Starting Wednesday, Mike Noble will keep office hours at Town Hall as the town’s new code enforcement officer, and he’ll start with a project dear to the Board of Selectman – attacking the town’s problem with junkyard blight, town Administrator Shirley Tapley said.

“We have one property that we’ve started on. When that’s done, we have a few more that we would like him to take a look at,” Tapley said Wednesday, “and new locations will follow.”

The details of the contract have yet to be determined, but contracting with other towns will cost the town about $5,700, Noble said.

The town already has taken the owner of one alleged illegal junkyard, John Friel, to court. That case was continued to Dec. 1, Millinocket District Court officials said.

Friel faces several thousand dollars in fines and legal expenses, but he and an attorney representing the town are working out a deal whereby much of that expense would be dropped.

Town officials have been working with Friel since the summer to get him to clean up his property. Friel has not denied that the property, his home-based mechanic shop, was messy, but denied that it was a junkyard.

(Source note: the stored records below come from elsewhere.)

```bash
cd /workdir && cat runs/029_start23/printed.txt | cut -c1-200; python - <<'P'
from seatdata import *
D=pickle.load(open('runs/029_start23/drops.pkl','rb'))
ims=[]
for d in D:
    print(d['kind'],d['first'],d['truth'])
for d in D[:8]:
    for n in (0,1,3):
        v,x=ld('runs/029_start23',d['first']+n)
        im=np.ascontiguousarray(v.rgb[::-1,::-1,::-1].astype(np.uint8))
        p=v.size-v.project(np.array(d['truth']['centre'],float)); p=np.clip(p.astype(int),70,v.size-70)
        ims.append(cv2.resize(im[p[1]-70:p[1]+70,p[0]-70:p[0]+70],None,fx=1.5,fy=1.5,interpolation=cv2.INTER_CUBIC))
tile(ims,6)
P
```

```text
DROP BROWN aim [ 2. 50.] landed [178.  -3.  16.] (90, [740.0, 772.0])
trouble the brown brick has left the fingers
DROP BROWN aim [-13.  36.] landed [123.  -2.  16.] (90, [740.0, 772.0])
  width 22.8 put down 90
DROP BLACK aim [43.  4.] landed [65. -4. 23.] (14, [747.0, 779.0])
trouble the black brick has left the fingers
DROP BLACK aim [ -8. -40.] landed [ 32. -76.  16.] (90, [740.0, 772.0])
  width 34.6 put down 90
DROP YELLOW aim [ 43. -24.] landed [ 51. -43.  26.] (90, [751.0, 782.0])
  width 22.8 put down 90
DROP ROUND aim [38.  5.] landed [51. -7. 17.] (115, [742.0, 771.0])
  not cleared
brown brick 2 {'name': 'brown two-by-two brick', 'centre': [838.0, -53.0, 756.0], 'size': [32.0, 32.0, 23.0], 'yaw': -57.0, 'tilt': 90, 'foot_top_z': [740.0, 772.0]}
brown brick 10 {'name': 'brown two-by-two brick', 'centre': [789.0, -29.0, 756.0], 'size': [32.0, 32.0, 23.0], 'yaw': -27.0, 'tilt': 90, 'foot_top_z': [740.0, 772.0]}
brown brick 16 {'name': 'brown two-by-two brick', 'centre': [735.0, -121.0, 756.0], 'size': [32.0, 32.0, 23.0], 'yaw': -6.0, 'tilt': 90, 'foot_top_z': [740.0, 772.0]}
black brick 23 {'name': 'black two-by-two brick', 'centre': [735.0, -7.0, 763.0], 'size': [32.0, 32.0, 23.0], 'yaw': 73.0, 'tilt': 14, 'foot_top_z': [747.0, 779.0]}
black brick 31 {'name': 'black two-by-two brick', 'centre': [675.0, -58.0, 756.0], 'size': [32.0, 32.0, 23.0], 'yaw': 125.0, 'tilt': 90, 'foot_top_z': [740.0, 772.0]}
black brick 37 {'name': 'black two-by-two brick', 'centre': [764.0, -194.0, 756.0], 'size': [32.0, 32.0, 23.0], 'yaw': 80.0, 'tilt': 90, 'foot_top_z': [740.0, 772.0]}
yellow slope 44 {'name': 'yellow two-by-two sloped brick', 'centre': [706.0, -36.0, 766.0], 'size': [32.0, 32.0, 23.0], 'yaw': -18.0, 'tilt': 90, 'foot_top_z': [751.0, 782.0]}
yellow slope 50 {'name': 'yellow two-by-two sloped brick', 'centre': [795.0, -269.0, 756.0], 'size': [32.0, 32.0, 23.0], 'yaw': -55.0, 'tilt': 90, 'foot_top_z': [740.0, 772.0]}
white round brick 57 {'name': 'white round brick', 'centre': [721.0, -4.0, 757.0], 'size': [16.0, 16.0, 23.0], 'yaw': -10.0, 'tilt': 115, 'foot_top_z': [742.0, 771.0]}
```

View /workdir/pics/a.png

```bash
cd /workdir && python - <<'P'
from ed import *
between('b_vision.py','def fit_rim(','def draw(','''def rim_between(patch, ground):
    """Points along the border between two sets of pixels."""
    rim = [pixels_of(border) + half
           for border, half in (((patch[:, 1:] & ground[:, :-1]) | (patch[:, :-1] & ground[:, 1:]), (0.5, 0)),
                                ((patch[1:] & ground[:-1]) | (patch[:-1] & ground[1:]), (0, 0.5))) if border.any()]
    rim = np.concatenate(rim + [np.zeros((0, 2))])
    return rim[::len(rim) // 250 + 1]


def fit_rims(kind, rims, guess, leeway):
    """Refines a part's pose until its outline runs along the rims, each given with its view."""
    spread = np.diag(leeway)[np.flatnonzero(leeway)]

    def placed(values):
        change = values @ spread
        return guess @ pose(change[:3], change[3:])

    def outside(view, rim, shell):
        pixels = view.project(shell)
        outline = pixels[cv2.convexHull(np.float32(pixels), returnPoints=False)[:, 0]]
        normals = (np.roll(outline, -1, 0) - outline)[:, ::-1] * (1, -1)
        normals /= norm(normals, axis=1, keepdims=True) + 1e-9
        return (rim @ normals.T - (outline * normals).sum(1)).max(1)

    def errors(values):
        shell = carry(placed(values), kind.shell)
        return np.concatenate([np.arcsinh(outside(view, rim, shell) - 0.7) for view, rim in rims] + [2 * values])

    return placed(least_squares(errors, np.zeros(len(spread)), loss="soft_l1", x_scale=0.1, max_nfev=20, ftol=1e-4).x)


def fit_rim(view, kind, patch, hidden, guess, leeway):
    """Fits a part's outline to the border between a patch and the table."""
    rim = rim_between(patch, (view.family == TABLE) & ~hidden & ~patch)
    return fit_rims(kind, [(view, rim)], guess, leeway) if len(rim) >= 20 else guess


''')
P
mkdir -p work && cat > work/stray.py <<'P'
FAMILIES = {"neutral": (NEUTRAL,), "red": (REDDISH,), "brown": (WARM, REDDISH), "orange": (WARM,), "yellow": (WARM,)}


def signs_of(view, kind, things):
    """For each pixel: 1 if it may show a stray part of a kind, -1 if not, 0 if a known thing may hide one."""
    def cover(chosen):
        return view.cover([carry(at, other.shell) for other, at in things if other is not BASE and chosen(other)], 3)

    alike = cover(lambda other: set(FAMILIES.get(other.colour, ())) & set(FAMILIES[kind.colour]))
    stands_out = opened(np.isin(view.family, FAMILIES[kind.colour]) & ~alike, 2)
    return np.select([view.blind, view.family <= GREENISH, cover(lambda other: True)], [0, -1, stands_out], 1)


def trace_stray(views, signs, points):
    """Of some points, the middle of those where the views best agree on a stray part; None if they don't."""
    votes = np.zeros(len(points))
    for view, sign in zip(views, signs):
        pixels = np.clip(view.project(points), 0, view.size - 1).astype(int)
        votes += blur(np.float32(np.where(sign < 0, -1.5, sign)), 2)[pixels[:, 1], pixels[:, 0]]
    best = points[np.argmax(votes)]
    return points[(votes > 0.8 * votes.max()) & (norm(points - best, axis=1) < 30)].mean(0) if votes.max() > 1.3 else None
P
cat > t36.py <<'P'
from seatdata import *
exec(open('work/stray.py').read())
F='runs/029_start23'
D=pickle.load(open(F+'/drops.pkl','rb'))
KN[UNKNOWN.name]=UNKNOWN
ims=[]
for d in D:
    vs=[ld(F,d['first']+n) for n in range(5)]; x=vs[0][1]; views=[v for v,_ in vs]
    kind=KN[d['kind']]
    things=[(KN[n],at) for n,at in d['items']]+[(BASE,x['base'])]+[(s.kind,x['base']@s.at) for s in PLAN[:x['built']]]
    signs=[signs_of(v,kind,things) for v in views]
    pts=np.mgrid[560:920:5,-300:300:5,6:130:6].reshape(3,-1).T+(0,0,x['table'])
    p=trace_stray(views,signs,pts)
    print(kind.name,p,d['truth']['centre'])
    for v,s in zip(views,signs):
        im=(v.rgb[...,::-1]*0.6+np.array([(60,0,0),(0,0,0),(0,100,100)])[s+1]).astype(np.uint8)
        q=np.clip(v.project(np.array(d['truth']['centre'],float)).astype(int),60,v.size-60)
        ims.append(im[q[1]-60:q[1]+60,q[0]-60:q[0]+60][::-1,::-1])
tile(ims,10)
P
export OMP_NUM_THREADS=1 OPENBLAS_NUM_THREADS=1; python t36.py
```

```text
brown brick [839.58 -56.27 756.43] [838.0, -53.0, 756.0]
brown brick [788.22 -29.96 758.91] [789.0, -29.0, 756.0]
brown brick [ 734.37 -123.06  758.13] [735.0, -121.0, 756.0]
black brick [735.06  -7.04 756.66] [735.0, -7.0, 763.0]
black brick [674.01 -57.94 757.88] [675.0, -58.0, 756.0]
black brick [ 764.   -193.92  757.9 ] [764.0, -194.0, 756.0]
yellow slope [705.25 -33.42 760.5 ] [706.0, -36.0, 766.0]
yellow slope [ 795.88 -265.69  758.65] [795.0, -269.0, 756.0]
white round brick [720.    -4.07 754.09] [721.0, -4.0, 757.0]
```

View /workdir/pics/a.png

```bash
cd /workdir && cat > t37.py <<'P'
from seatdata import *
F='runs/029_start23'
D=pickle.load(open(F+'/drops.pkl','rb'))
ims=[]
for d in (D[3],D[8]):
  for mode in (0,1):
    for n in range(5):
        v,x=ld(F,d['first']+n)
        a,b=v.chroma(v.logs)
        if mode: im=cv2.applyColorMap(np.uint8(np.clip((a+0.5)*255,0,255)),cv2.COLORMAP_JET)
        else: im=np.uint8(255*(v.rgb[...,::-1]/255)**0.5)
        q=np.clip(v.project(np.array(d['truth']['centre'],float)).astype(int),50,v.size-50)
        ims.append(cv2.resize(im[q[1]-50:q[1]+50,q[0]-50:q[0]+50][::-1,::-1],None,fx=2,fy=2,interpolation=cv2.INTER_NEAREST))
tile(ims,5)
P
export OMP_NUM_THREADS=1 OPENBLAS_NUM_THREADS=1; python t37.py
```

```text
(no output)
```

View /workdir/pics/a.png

Friel has said, and town officials agree, that he has cleaned up his property, but town officials have accused him of dragging his feet in doing so.

Noble, 29, of Lincoln, said he has not yet discussed junkyard blight with Tapley, but expects to. He worked in Lincoln as a building and housing code enforcement officer from 2000 to 2002 before being hired by Millinocket and Medway in 2002, he said.

Noble’s job is to inspect properties, issue building permits and investigate complaints.

Noble said he is familiar with East Millinocket and expects to manage the three towns’ code enforcement well.

“In covering the other towns, I am through East Millinocket every day at least a couple times a day,” he said. “There’s not a lot of construction in the town, therefore I think that permitting and inspections should be minimal.”